Y para zanjar la perplejidad que me produjo la afirmación de alguno sobre la pertenencia de Manuel al movimiento Modernista, cito al propio Lihn en el texto mencionado:

«Es, en un sentido diametralmente opuesto, el mismo repudio del sentimiento o de la efusión sentimental que practicó el simbolismo como “medio irregular —dice Marcel Raymond— de conocimiento metafísico”, contra el subjetivismo romántico, puesto que, en este caso, dicha impersonalidad apunta a una suerte de revelación de lo real».
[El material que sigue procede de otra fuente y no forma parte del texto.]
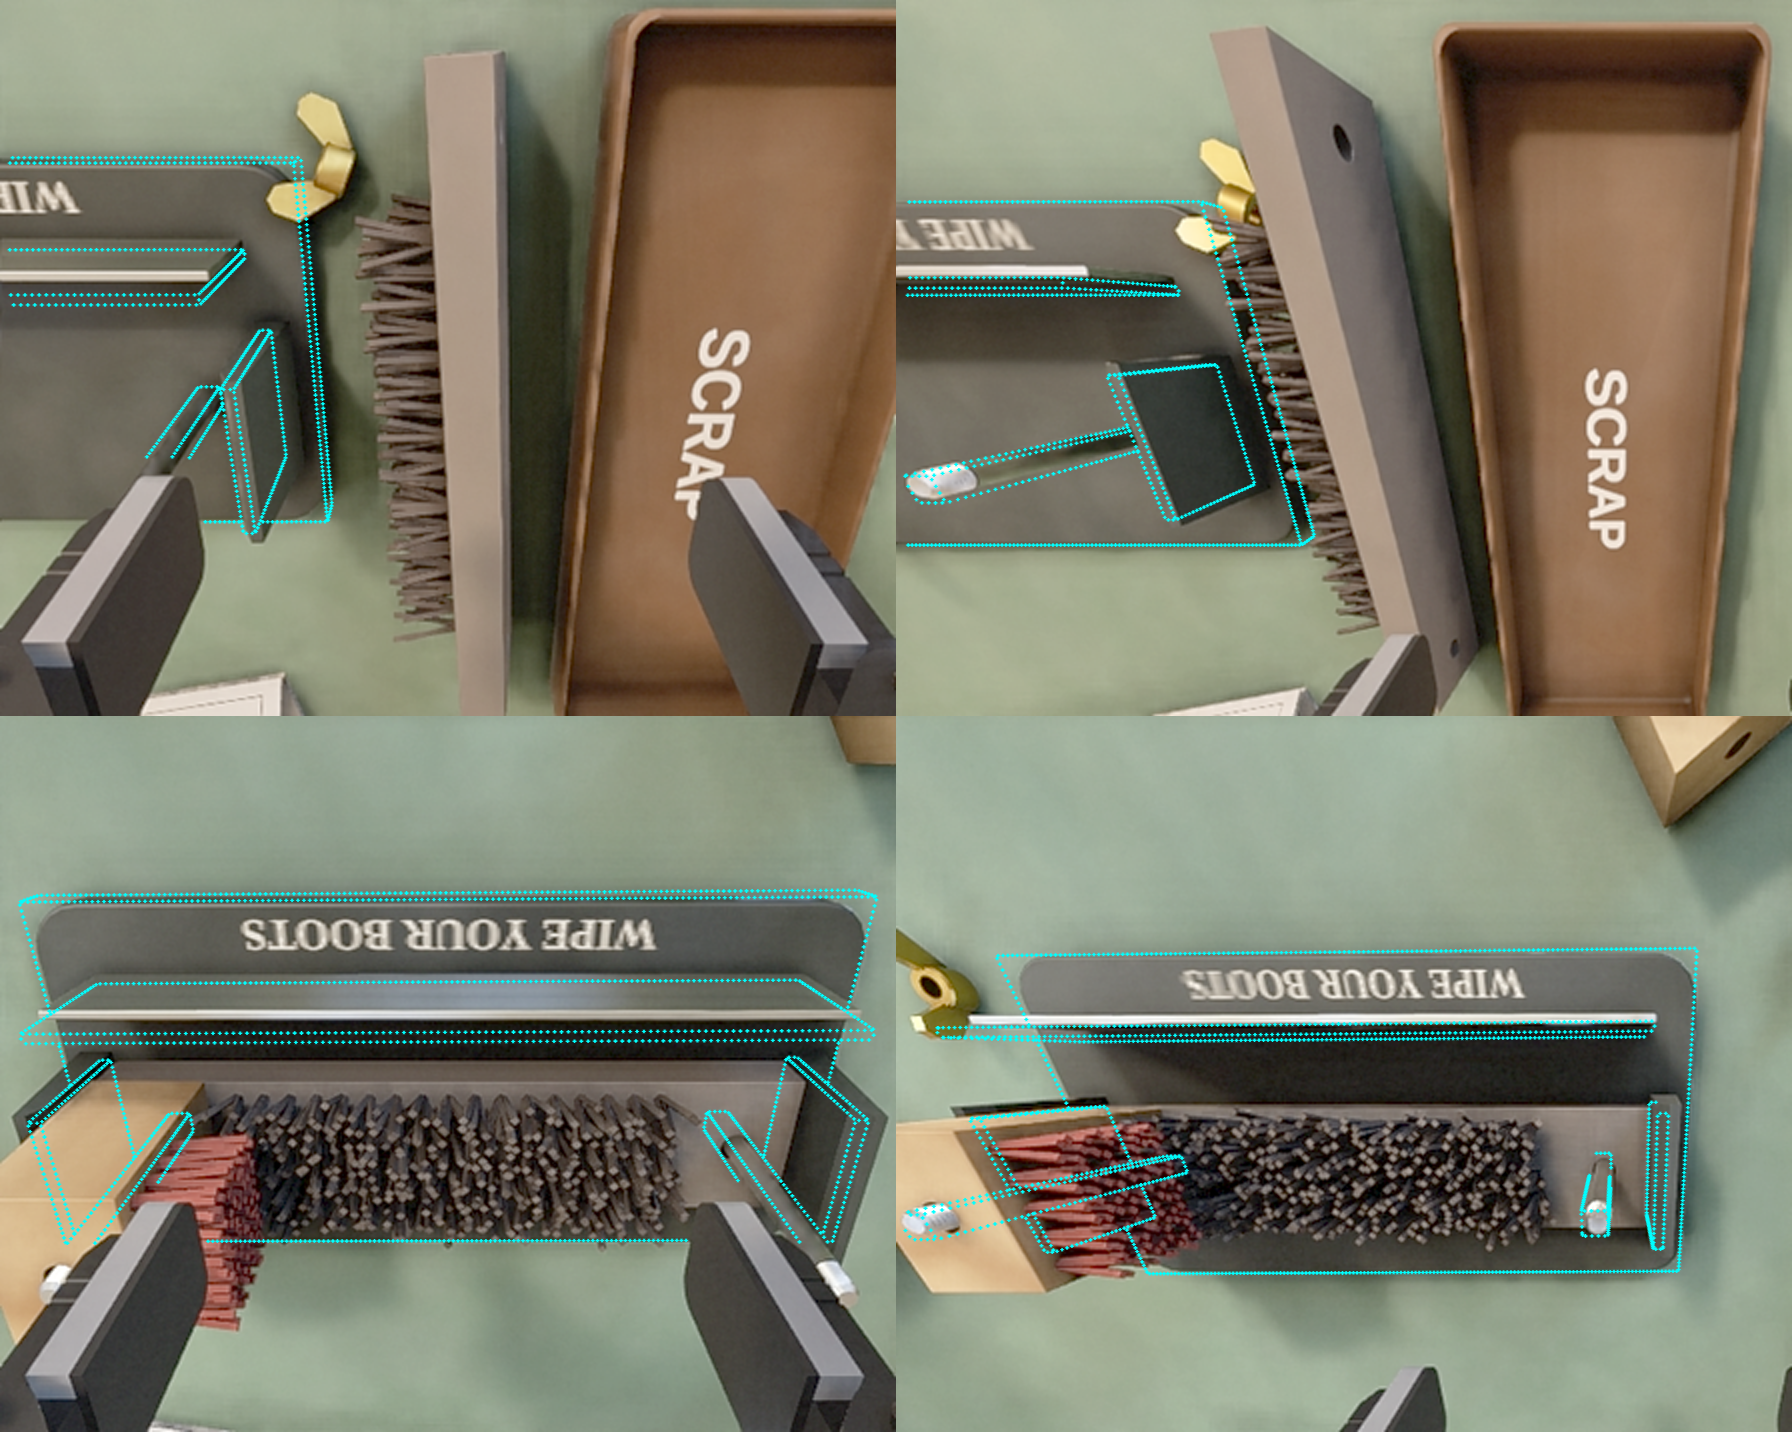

Semblanza del poeta, por Antonio Arroyo Silva

Manuel Díaz Martínez, nació en Santa Clara, Cuba, en 1936. Poeta y periodista. Fue diplomático en Bulgaria, investigador en el Instituto de Literatura y Lingüística de la Academia de Ciencias de Cuba, director del suplemento cultural del diario cubano Noticias de Hoy y del magazine de la Unión Nacional de Escritores y Artistas de Cuba. Fue director de la Revista Encuentro de la Cultura Cubana y formó parte del consejo editorial de la Revista Hispano Cubana, ambas publicadas en Madrid. Es miembro correspondiente de la Real Academia Española. Entre los libros de poemas que ha publicado figuran El País de Ofelia (1965), La tierra de Saúd (1966), Vivir es eso (1967, Premio “Julián del Casal”, de la Unión de Escritores y Artistas de Cuba, otorgado por un jurado que integraron Nicolás Guillén, Eliseo Diego, Gabriel Celaya, José Ángel Valente y Enrique Lihn), Mientras traza su curva el pez de fuego (1984), El carro de los mortales (1988), Memorias para el invierno (Premio Ciudad de Las Palmas de Gran Canaria 1995) y Paso a nivel (Verbum, Madrid, 2005), Cantos y cuentos (2016) y En La Isleta (2017). Algunas antologías de sus versos son: Poesía inconclusa (La Habana, 1985), Alcándara (La Habana, 1991), Señales de vida (1968-1998) (Visor, Madrid, 1998), Antología Poética (edición bilingüe, traducción de Giuseppe Bellini, Editorial Bulzoni, Italia, 2001) y Un caracol en su camino (Aduana Vieja, España, ediciones de 2003, 2005 y 2008). Su poesía completa fue publicada, bajo el título de Objetos personales (1961-2011), en la Biblioteca Sibila-Fundación BBVA de Poesía en Español (Sibilina Editorial, Sevilla, 2011). Poemas suyos han sido traducidos a numerosos idiomas. También es autor del libro de memorias Sólo un leve rasguño en la solapa (AMG-Editor, Logroño, 2002), del tomo de ensayos y artículos Oficio de opinar (Aduana Vieja, Valencia, 2008), de ediciones comentadas de las Rimas de Gustavo Adolfo Bécquer, de El ciruelo de Yuan Pei Fu, de Regino Pedroso, y de las cartas que Severo Sarduy le remitió a La Habana. Es autor asimismo de la antología Poemas cubanos del siglo XX (Hiperión, Madrid, 2002). Recibió en 2006 la medalla La Avellaneda, del Círculo Cultural Cubano de Nueva York, por su aporte a la cultura cubana. Residió desde 1992 en Las Palmas de Gran Canaria y fue ciudadano español.

Fue uno de los firmantes en 1991 de la Declaración de los Intelectuales Cubanos (más conocida como Carta de los diez), una carta abierta a Fidel Castro de diez escritores cubanos en la que le solicitaban la democratización del régimen.